One of the biggest lies ever told in American industrial history is that “no one died at Three Mile Island.”
In the frenzy to get public funding for still more nuclear reactors, some industry backers now say no one has ever been killed by the nuclear industry AT ALL.
These absurd statements reflect atomic energy’s desperate need for federal loan guarantees, which have been slipped into the Energy Bill now before Congress. After fifty years of proven failure, no private sources will invest in this lethal, expensive technology.
Meanwhile billions are pouring into the booming business of green power, including wind, solar power and increased efficiency. These technologies are not only profitable and clean, they don’t kill people.
And the reality is that people have, in fact, been killed by the fallout from atomic power, and not just at Three Mile Island and Chernobyl.
At the very birth of fission technology, Lewis Slotin, a top researcher on the Manhattan Project, was fatally irradiated in an early experiment. Patriotic workers were exposed to high radiation doses while building the bombs that destroyed Hiroshima and Nagasaki.
In the 1950s, a critical accident struck a reactor at Chalk River, Canada. Scores of American “jumpers” were run into the plant to do clean-up work and then run out. One was the future president Jimmy Carter, who joked about the incident in his autobiography “Why Not the Best.”
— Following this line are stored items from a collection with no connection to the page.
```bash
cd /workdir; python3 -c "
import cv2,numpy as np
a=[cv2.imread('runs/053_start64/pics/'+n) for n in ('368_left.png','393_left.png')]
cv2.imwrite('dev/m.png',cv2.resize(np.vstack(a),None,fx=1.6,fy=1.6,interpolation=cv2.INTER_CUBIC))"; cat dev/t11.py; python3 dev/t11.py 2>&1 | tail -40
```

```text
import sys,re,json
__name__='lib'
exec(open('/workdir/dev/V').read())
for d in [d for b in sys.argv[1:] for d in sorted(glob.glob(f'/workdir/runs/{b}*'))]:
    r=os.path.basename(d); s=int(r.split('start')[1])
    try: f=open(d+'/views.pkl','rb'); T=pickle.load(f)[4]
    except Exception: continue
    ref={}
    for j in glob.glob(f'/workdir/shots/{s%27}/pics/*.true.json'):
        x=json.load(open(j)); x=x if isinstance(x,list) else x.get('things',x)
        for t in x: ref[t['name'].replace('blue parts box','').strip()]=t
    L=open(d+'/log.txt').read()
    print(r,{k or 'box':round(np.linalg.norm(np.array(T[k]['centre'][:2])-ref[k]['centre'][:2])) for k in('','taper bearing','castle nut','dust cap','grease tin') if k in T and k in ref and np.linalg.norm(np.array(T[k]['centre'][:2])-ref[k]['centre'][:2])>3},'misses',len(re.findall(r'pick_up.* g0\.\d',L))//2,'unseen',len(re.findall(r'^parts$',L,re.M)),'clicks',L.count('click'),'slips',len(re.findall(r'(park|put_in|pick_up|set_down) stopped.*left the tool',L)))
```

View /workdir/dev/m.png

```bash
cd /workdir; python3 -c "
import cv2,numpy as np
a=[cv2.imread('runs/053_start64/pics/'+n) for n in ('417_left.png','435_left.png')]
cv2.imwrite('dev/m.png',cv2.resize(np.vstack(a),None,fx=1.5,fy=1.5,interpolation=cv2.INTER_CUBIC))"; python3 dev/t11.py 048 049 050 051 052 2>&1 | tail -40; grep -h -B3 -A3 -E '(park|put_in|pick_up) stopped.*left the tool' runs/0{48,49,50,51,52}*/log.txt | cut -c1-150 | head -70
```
In 1961, three workers were killed at the SL-1 plant in Idaho. One was pinned to the ceiling of the containment dome by a fuel rod that shot out of the reactor core. The men’s bodies were classified as high level radioactive waste, and were buried in lead casks.
On October 5, 1966, a critical blockage brought Michigan’s Fermi I fast breeder reactor to the brink of disaster. Fermi’s owners said the $100 million accident released no radiation. But for a month state authorities prepared to evacuate Detroit.
The entire history of atomic energy is defined by radiation releases that the industry has covered up. Today, nothing reactor owners say can be believed. At both Three Mile Island and Chernobyl, elaborate official studies done before the accidents “proved” that it was “impossible” for what then did happen to occur. The term “inherently safe” had been applied to reactors that proved very much otherwise. Today that same term is being used to describe the “new generation” of plants to be underwitten by these proposed guarantees.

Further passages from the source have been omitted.